俺も……湖越くんが転校してきたときには両親の仲はもう最悪であまり気にかけることもできなかった。
木下くんがクラスメイトを引き連れて湖越くんをいじったりしているのを見かけても何度か見過ごしてしまった。
クラスの中心的な存在である木下くんに逆らおうとする子はいなくて、むしろ木下くんに気に入られようと湖越くんをいじったり失礼なあだ名で呼んだりする子が多かった。
俺は幼稚園のときからの付き合いだったおかげか木下くんに気に入られていたから、気に入られようとする行動はしなくても大丈夫だったけれど木下くんはクラスでは絶対的な存在だったからその場の空気を壊さないようにはしていた。
たまに気にかけることは出来ても全面的にそんな湖越くんをかばったりすることは出来なかったし、その呼び方は辞めようとやんわりと促すことは出来ても強く言うことは出来なかった。
そんな中途半端な俺に、湖越くんはどう思っていたのか俺は知らない。
でも、きっとどっちと付かないことをする俺は嫌いだろう、安全なところにいて動こうとしないくせに良い顔をする俺のことなんて。

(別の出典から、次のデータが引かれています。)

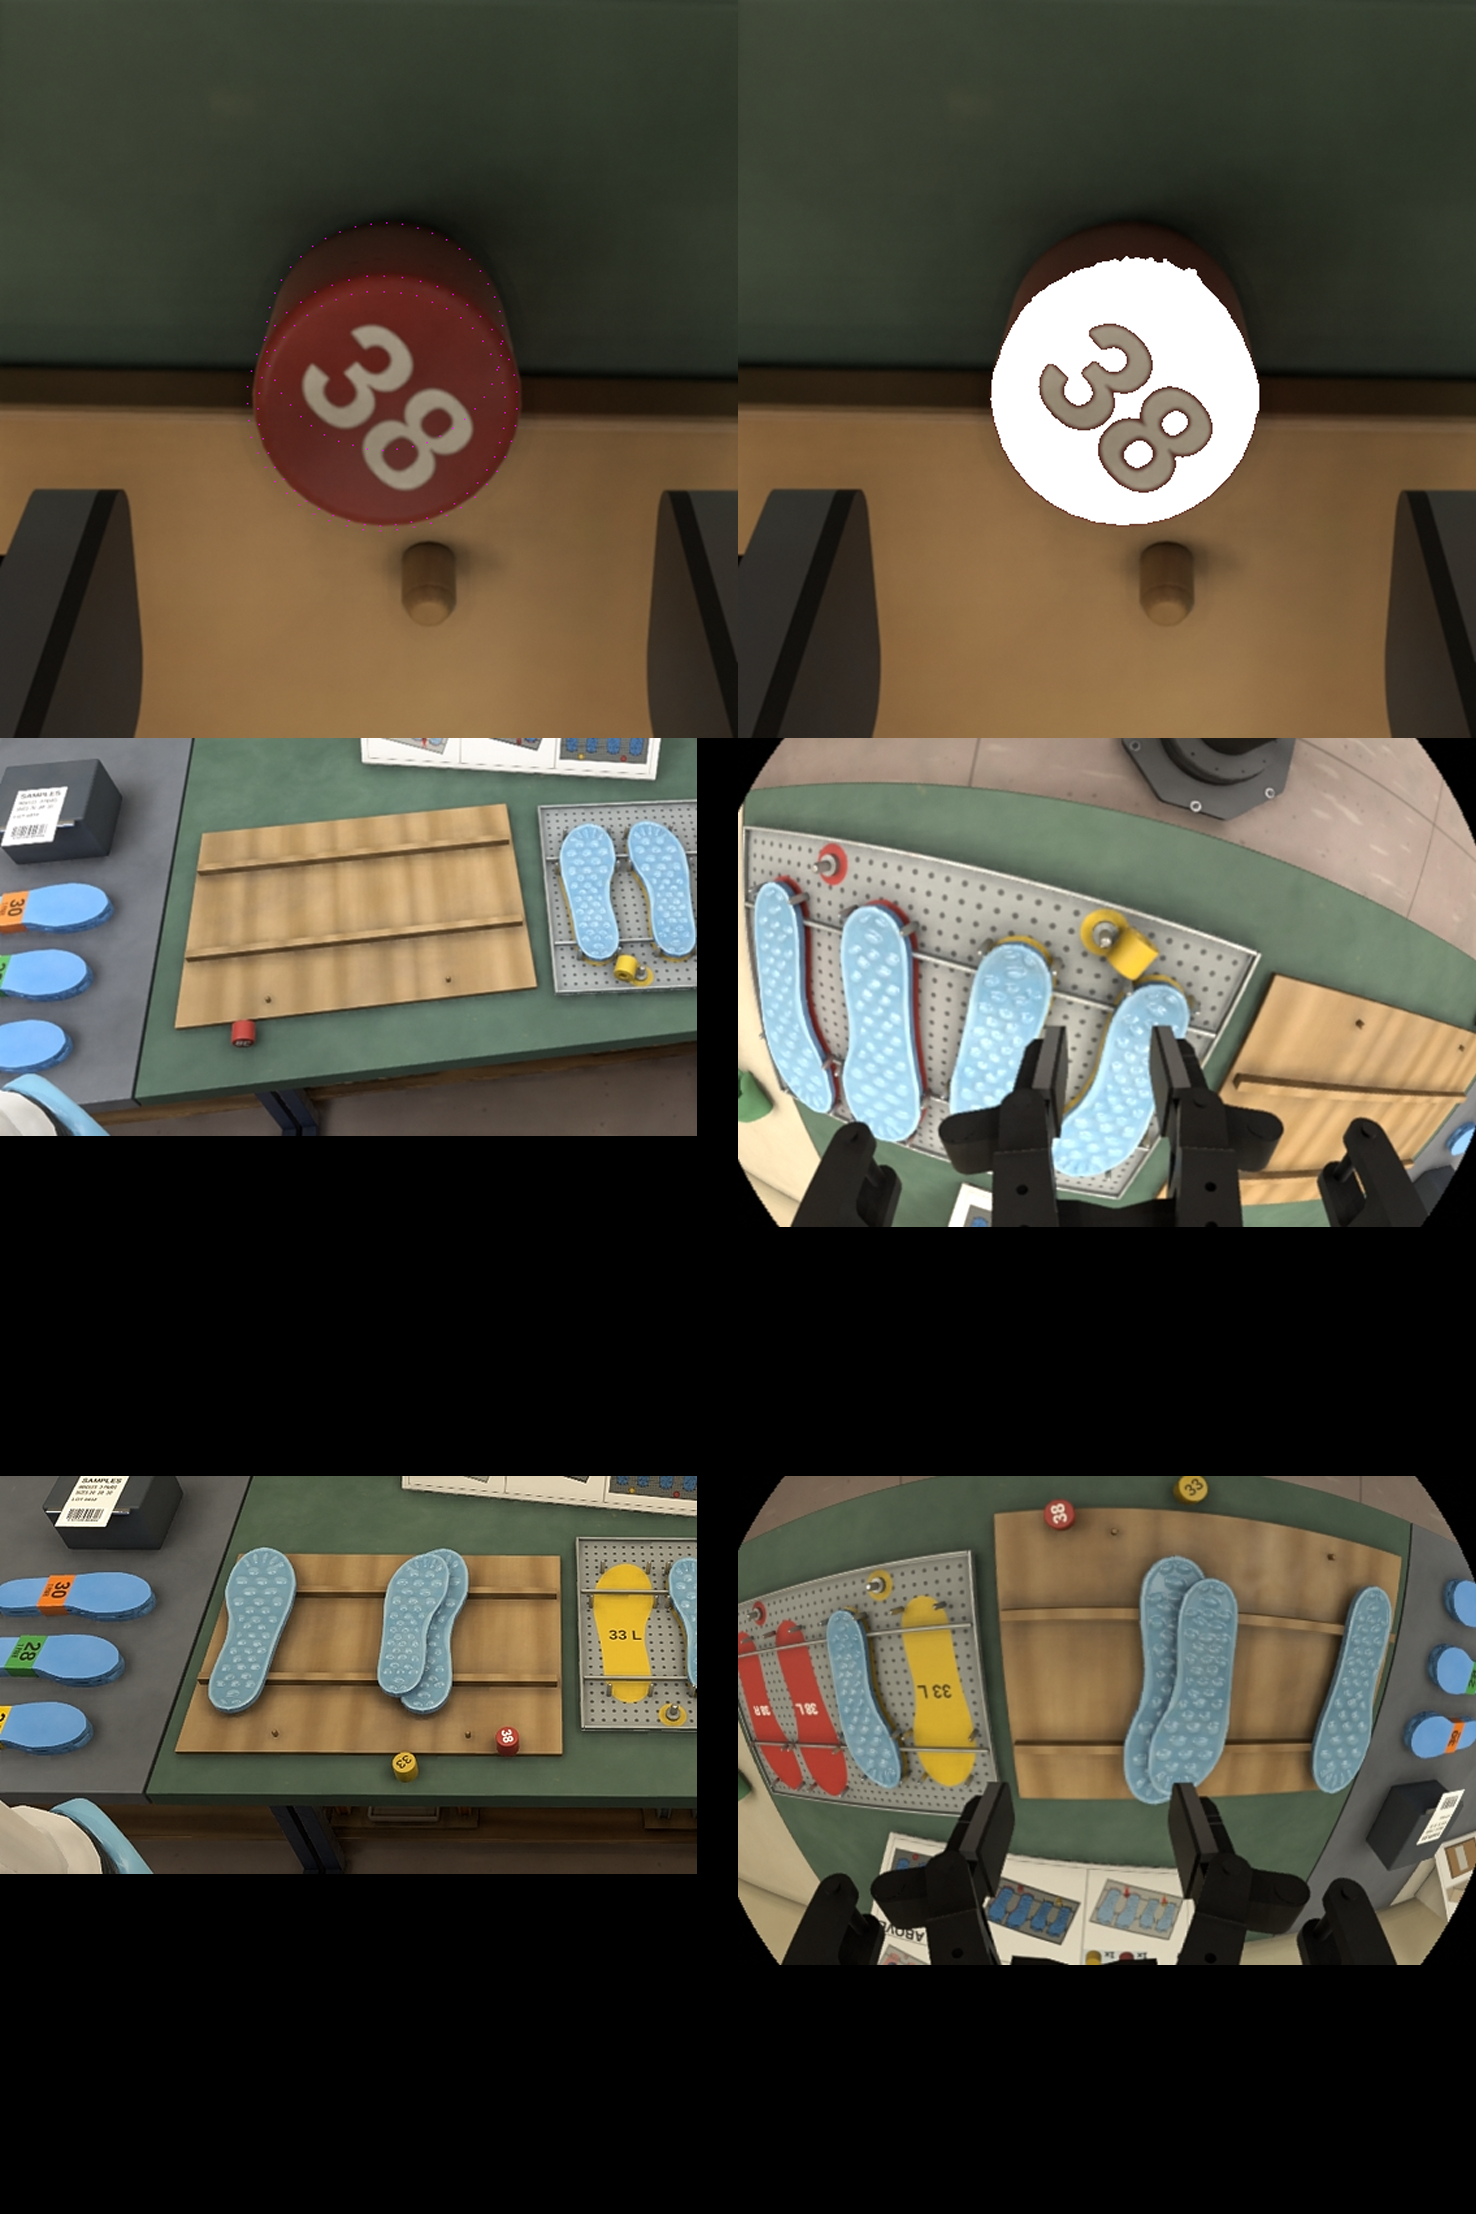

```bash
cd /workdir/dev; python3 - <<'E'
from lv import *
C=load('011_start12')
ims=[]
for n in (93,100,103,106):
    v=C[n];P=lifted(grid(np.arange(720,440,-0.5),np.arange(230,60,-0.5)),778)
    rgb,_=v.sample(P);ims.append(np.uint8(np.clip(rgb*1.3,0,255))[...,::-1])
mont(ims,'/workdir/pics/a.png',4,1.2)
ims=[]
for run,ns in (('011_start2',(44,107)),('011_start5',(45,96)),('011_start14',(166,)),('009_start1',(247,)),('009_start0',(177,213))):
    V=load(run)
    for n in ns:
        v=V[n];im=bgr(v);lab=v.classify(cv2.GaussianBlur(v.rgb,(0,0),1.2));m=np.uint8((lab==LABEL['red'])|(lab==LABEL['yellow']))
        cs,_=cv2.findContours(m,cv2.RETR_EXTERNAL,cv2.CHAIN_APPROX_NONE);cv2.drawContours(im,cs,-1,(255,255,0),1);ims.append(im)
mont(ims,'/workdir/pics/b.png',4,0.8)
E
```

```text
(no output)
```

と勝手に予想してた。
それなのに。

「だだだって!ぼくだったら言いたくないとおもう!
だ、大好きなお母さんや弟が家を出て行ったりしたのを、見てたらっやっぱり言いたくないよ!」

俺からは湖越くんの後姿しか見えないけれど、その背中は震えていたのはわかった。
勇気をふりしぼって、俺のことをかばってくれている。
みんなの前に飛び出して、大きな声を出して、きっと湖越くんは苦手で仕方のないことなのに。
それでも、俺のことをかばってくれる。じわりとさっきとは違った意味で泣き出しそうになるのをこらえる。

「か、叶野くんの理由をきかないでせめるのも!あやまれって強制するのも!叶野くんにとって、言いたくなかったことをみんなの前で言う!
そんな木下くんのほうが……ぜ、ぜったいに、おっおかしい!
叶野くんに、あやまれ!!」

人の目を見るのも苦手なのに、真っ直ぐ木下くんを見てそう必死に大きな声を出して木下くんに言い返した。俺からは湖越くんの顔は見えないけれど、きっと一生懸命に伝えてくれているのがひしひし伝わってくる。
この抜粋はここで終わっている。